Sobre o acesso à fotografia de parto no Brasil

 

Ao inscrever a criança no seio da família, a questão da fotografia de parto parece ser restrita a decisões de âmbito familiar, isto é, dos diferentes registros que a família decide fazer a respeito dos seus. Esta seria (e essencialmente deveria ser) uma decisão de ordem particular se o acesso à fotografia e aos meios de fotografar fosse igual para todos. Não é. A fotografia foi, ao longo de sua história, acessível a indivíduos e a grupos economicamente privilegiados, daí, entre outras coisas, os esforços materiais e simbólicos empenhados no período vitoriano para o registro dos entes queridos falecidos. Contudo, na pós-modernidade, o acesso a dispositivos móveis com câmeras amplia a possibilidade de registro, torna a fotografia parte da vida cotidiana, derruba muito dos seus rituais — podendo também criar outros — e viabiliza, através das redes sociais digitais, a circulação em massa das imagens.

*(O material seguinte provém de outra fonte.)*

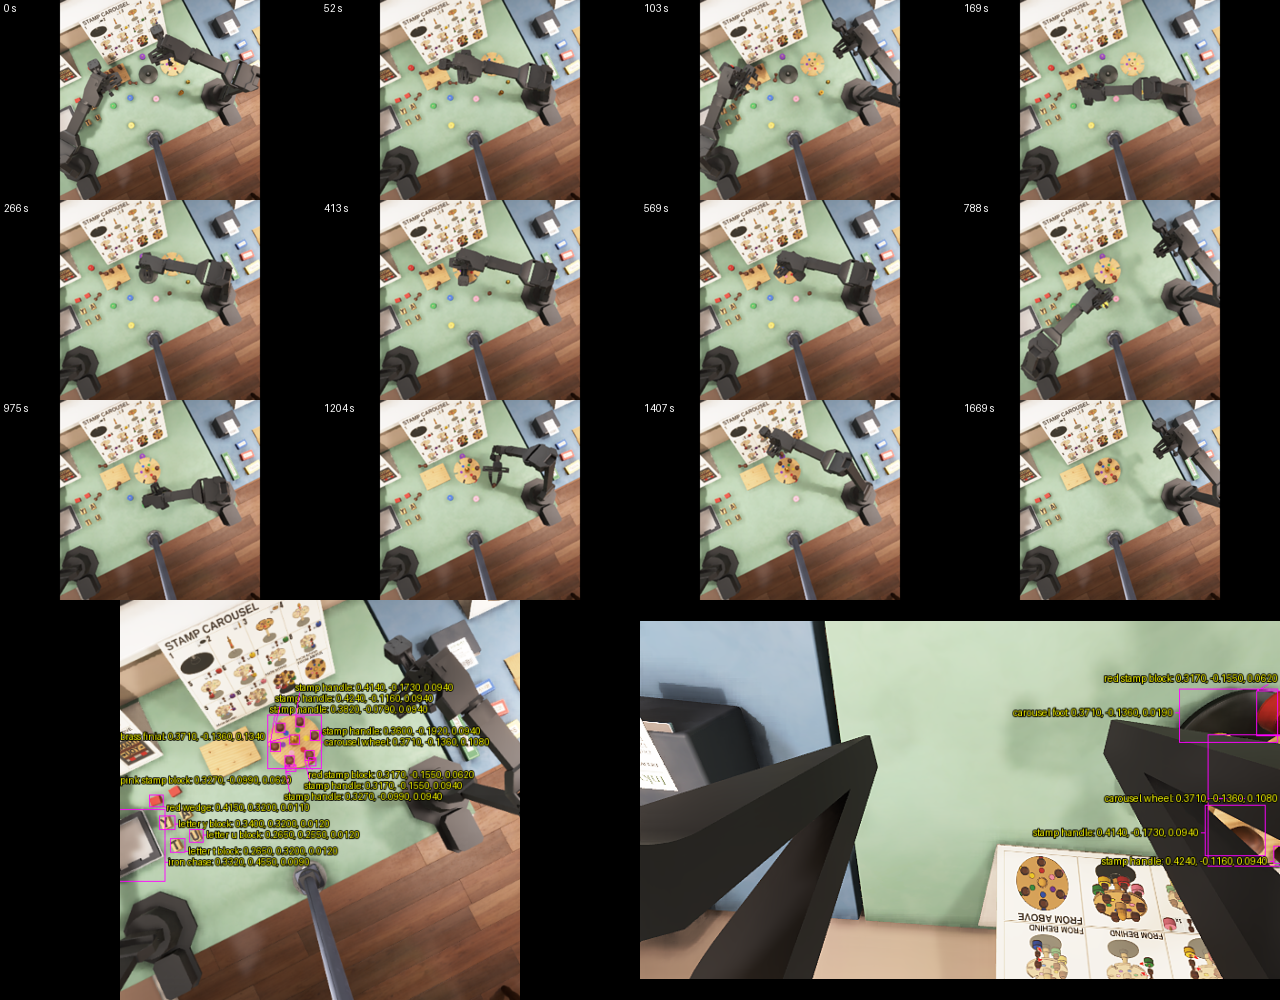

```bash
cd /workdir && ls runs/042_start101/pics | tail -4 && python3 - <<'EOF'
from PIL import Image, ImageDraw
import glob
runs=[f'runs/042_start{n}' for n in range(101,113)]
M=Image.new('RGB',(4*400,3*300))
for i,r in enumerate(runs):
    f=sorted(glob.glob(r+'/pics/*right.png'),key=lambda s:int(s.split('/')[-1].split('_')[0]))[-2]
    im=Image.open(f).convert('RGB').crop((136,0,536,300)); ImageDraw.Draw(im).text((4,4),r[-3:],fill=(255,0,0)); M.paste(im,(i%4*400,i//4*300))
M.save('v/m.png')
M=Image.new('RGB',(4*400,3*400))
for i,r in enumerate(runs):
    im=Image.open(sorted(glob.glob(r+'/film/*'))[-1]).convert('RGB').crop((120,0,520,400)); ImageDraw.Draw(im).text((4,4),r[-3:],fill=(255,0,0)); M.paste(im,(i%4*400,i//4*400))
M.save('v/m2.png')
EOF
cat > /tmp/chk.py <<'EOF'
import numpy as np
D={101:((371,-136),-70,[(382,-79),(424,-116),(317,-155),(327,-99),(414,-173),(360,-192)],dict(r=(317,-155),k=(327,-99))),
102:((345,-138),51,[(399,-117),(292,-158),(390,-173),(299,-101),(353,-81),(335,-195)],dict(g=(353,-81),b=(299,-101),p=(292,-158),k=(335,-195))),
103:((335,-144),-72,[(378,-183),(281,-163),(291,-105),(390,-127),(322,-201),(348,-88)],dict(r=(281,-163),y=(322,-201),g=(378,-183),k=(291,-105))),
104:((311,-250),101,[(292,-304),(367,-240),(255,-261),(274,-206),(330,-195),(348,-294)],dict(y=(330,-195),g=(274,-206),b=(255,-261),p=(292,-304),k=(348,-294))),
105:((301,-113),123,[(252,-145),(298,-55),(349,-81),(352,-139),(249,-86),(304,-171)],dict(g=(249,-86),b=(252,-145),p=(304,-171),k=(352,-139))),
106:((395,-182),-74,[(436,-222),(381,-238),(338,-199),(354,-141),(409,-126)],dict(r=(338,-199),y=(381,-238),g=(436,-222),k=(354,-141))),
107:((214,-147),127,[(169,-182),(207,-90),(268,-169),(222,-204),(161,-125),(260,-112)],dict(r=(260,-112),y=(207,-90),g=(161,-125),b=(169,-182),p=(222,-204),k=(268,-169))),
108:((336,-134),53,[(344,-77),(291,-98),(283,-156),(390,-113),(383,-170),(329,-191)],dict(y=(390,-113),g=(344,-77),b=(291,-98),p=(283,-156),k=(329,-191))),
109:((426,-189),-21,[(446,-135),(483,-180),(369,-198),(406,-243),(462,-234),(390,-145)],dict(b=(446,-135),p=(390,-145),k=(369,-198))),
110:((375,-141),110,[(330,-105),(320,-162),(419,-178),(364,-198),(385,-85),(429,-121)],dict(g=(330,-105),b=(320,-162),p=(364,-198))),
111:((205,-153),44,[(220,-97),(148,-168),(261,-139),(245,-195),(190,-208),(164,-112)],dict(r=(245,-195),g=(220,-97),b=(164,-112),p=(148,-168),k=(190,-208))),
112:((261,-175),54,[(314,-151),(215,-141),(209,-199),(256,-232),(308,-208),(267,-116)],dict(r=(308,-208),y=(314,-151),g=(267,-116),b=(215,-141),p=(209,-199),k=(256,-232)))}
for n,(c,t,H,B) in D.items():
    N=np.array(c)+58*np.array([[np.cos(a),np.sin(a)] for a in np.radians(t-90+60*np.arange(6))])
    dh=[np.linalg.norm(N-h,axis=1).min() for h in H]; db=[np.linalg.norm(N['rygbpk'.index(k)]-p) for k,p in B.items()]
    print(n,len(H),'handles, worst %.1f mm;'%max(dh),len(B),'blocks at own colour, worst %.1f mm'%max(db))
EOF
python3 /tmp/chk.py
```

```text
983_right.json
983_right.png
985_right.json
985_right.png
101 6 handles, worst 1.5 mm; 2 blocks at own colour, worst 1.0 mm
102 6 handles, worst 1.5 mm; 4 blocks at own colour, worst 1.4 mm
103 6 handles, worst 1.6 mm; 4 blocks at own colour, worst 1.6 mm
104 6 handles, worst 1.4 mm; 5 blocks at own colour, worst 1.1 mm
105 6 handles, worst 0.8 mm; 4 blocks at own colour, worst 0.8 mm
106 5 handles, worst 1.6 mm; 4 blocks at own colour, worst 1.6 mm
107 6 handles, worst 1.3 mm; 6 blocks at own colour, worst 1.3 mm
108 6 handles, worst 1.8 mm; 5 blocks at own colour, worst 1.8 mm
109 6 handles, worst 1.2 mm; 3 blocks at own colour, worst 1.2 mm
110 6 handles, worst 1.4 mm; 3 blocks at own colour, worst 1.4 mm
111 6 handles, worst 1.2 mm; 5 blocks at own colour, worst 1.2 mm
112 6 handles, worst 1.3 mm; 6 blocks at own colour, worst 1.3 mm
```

Em 2024, há cerca de 258 milhões de aparelhos celulares em uso no Brasil (Correio de Minas, 2024). Não podemos falar em democratização do acesso a dispositivos móveis — e por extensão a mecanismos de registro fotográfico —, mas, pelo menos, podemos inferir que há uma facilidade de acesso à fotografia através desses dispositivos. Desse modo, seria possível inferir também que haveria uma facilitação da fotografia de parto em função do acesso aos dispositivos. Porém há um conjunto de outros fatores relacionados ao atendimento da parturiente e da sua família e da humanização dos procedimentos médicos relacionados ao parto que acabam por inviabilizar o registro desse momento quando há o desejo da família em fazê-lo. Isto é, além da disponibilidade de um dispositivo para registro (câmera, celular ou outro) há de se considerar, no contexto da medicalização do parto, algumas outras possibilidades que impedem a fotografia, tais como: proibição de acesso ao lugar do parto com o dispositivo de captação; proibição do registro; parto em local com condições inadequadas ou mesmo insalubres ou proibição de entrada no local do parto de acompanhante, entre outros.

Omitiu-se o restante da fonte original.